En el último medio siglo, cientos de miles de centroamericanos —no es desmesurado decir millones— han atravesado México en ruta hacia Estados Unidos. Las cifras históricas hacen palidecer los puñados de miles de esas caravanas. En 2017, la Organización Internacional para las Migraciones (OIM) estimaba que cada año cuatrocientos mil centroamericanos atraviesan México.
Solían en el comienzo de este siglo viajar por rutas preestablecidas por coyotes, que cobran hoy entre seis mil y diez mil dólares a cada persona. En esos años, quienes no eran capaces de reunir esas fortunas avanzaban por carreteras y caminos, cruzaban fronteras, sin más brújula que la intuición y el consejo del boca a boca, sorteando casetas migratorias por veredas y montes, o aferrados al techo de trenes de carga tomados por asalto. Cuando visité el albergue de Ixtepec, Oaxaca, en 2008, no conocí allí a una sola persona que no hubiera sufrido una agresión en su tránsito por Chiapas: secuestros, palizas, asaltos a manos de agentes de migración o de la gran variedad de policías mexicanos. Entre ellos se había hecho común la práctica de aconsejar a las mujeres llevar preservativos en sus mochilas, para ofrecerlos a sus violadores como único acto de resistencia. Se ha hecho verdad permanente la estimación de que siete de cada diez mujeres que migran por tierra a Estados Unidos serán violadas en algún punto del camino, sin que haya reacción institucional, sueño de solución, queja oficial siquiera al respecto. El sufrimiento que padecían ellas o los hombres que hacían el mismo camino era silente, fácil de esconder bajo la alfombra: solos o en pequeños grupos, sin apenas dinero o contactos, temerosos al mismo tiempo del resto de caminantes desconocidos, del crimen organizado y de la migra mexicana, eran incapaces de significar mucho. Eran para los estados de la región y para la conciencia colectiva, de alguna retorcida manera, cómodos.
Quienes esta vez viajaron convertidos en multitud cambiaron eso: encontraron una forma segura y repentina de prescindir de los coyotes que los esquilmaban, de protegerse ante las acechanzas de grupos criminales y de superar las trampas de las corruptas autoridades mexicanas.

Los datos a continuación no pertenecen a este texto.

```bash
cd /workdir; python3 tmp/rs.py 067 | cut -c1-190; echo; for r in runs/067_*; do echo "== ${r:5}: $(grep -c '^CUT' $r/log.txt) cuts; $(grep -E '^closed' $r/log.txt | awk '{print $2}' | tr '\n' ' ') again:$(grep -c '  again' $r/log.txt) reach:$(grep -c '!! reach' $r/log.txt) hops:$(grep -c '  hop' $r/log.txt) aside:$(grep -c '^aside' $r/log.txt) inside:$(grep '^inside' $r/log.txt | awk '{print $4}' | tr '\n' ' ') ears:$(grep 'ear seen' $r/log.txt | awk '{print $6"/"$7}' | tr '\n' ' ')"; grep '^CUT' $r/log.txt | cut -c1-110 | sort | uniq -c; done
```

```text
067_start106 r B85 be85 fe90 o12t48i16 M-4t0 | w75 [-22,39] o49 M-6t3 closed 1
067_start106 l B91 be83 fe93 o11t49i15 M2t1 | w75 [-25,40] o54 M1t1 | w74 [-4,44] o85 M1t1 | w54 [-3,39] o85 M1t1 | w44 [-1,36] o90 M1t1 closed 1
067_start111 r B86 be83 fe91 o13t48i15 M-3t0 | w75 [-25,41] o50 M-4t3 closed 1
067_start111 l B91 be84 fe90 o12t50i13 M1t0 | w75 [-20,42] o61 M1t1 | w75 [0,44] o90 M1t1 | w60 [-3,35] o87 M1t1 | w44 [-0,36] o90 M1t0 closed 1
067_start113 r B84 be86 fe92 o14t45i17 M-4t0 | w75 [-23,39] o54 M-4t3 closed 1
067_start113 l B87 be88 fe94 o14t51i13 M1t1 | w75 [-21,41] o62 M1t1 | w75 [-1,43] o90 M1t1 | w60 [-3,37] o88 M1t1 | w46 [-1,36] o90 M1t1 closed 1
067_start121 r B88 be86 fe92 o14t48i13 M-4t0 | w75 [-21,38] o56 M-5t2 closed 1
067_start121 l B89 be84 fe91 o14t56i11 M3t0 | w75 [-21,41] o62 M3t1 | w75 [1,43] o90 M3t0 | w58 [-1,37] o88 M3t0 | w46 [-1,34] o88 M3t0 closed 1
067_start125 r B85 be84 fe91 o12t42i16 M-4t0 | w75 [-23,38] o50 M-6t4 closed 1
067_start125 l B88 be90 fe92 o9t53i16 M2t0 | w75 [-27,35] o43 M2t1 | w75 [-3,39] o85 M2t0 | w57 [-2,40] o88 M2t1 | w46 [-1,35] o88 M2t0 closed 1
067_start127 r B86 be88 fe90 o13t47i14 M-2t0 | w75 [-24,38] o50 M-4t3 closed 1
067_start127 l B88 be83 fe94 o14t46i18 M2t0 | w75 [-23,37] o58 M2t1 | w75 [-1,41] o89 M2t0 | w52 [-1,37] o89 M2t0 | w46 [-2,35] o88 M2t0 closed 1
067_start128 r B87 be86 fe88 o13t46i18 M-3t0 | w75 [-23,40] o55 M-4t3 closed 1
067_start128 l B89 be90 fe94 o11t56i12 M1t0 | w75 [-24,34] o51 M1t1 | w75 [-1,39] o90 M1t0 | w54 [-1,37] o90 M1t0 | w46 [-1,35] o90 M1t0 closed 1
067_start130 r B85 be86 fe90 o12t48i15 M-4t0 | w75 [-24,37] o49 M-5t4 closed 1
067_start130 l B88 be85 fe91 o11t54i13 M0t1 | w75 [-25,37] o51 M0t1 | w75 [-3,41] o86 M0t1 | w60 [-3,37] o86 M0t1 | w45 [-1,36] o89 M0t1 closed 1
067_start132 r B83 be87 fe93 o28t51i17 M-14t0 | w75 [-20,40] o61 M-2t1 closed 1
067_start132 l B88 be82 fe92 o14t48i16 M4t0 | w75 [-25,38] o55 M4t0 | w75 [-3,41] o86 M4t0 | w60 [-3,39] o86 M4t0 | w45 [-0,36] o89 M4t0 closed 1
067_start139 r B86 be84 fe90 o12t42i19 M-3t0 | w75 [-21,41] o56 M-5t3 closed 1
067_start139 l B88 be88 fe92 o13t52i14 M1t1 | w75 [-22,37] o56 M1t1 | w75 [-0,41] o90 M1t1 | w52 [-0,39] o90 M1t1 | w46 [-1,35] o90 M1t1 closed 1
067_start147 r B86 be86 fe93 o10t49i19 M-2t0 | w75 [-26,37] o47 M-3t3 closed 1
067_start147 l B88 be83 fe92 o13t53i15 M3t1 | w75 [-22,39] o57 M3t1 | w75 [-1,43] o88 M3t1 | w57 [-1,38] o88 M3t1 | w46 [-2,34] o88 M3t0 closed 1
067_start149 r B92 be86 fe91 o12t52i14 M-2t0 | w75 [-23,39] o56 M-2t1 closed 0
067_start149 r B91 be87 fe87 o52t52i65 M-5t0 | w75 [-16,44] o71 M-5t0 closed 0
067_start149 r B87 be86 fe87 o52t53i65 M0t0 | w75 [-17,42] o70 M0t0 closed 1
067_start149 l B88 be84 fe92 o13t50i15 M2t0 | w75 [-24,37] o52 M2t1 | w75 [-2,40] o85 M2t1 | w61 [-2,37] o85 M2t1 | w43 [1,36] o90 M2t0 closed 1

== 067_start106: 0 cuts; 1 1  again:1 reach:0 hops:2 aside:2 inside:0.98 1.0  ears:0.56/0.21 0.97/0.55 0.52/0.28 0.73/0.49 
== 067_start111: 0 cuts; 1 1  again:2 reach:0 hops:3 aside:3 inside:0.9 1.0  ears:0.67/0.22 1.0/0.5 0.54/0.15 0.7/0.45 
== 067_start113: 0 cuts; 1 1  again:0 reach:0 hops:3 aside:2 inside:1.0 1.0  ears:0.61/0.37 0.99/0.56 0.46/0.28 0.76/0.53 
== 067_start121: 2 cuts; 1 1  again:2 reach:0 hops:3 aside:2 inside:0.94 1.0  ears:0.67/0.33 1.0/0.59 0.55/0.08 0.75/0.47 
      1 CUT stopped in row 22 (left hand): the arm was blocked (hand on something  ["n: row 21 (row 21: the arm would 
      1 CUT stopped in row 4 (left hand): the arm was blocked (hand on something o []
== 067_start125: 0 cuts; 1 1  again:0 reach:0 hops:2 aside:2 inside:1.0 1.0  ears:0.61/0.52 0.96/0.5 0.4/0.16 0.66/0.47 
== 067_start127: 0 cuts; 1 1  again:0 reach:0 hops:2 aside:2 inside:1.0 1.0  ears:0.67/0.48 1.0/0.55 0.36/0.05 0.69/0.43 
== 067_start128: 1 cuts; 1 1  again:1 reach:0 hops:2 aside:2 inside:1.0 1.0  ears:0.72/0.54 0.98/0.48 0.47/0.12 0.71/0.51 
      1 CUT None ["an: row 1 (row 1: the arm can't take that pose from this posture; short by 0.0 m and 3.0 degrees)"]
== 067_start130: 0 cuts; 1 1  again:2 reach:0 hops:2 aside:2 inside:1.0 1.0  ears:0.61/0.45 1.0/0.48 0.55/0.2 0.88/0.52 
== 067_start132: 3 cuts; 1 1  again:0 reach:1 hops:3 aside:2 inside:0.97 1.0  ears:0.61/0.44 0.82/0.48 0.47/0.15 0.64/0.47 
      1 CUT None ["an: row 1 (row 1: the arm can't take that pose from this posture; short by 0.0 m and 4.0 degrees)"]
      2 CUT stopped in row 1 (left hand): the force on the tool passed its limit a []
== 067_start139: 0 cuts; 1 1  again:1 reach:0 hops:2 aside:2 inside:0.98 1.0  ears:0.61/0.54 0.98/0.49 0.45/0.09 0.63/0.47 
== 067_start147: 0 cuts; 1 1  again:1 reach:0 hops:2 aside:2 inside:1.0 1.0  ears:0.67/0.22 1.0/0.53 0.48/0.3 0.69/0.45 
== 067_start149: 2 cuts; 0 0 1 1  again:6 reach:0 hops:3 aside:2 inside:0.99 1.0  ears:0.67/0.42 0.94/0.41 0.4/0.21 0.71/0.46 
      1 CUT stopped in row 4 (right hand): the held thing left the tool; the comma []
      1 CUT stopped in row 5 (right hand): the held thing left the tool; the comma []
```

Acompañé a la primera de las caravanas desde Guatemala en su recorrido hasta Tijuana. Vi en una estampa rocambolesca a agentes federales parando el tráfico para ayudarles a conseguir aventón. Vi a patrullas de las policías estatales y municipales llevando sus pick-ups llenos de mujeres y niños centroamericanos, aliviando su camino un puñado de kilómetros, siendo un efímero tren de indocumentados.
Mientras atravesábamos la garita migratoria de Pijijiapan, Chiapas —uno de los puntos donde suelen ser detenidos gran parte de los indocumentados que llegan de El Salvador, Guatemala u Honduras—, un joven hondureño le pidió a un periodista que le sacara una foto junto a uno de los agentes del Instituto Nacional de Migración mexicano. «Es que ese gordo me agarró el año pasado», le explicó, señalando al agente.
Espejo de presidentes
Estos migrantes cambiaron en tromba, quizá para siempre, la forma en que los centroamericanos sin papeles y sin dinero atraviesan México. Con la llegada del gobierno de Andrés Manuel López Obrador, el cambio de tono busca ahora caminos para convertirse en política permanente. Visas temporales entregadas por orden de llegada; permisos y ofertas de trabajo para decenas de miles de inmigrantes a la semana; un puente que contrasta —y tal vez en realidad se complementa— con la repetida amenaza del muro estadounidense en el río Bravo.
Pero sin proponérselo han tenido también un efecto menos previsible: han expuesto de una forma urgente e implacable a la región que los expulsó. Entre todos han conseguido sin quererlo —muchos cantan su himno nacional antes de emprender el camino, como en un ritual de solemnidad heredada; los hay que cargan banderas, como quien expande el territorio de la patria— hacer un dibujo vergonzante de los previos y actuales Gobiernos centroamericanos, cuyos líderes se apresuraron a actuar en consecuencia y coherencia con su propio yo y sus rasgos de gestión, es decir, vilipendiando a quienes se largan o simplemente ignorando su existencia.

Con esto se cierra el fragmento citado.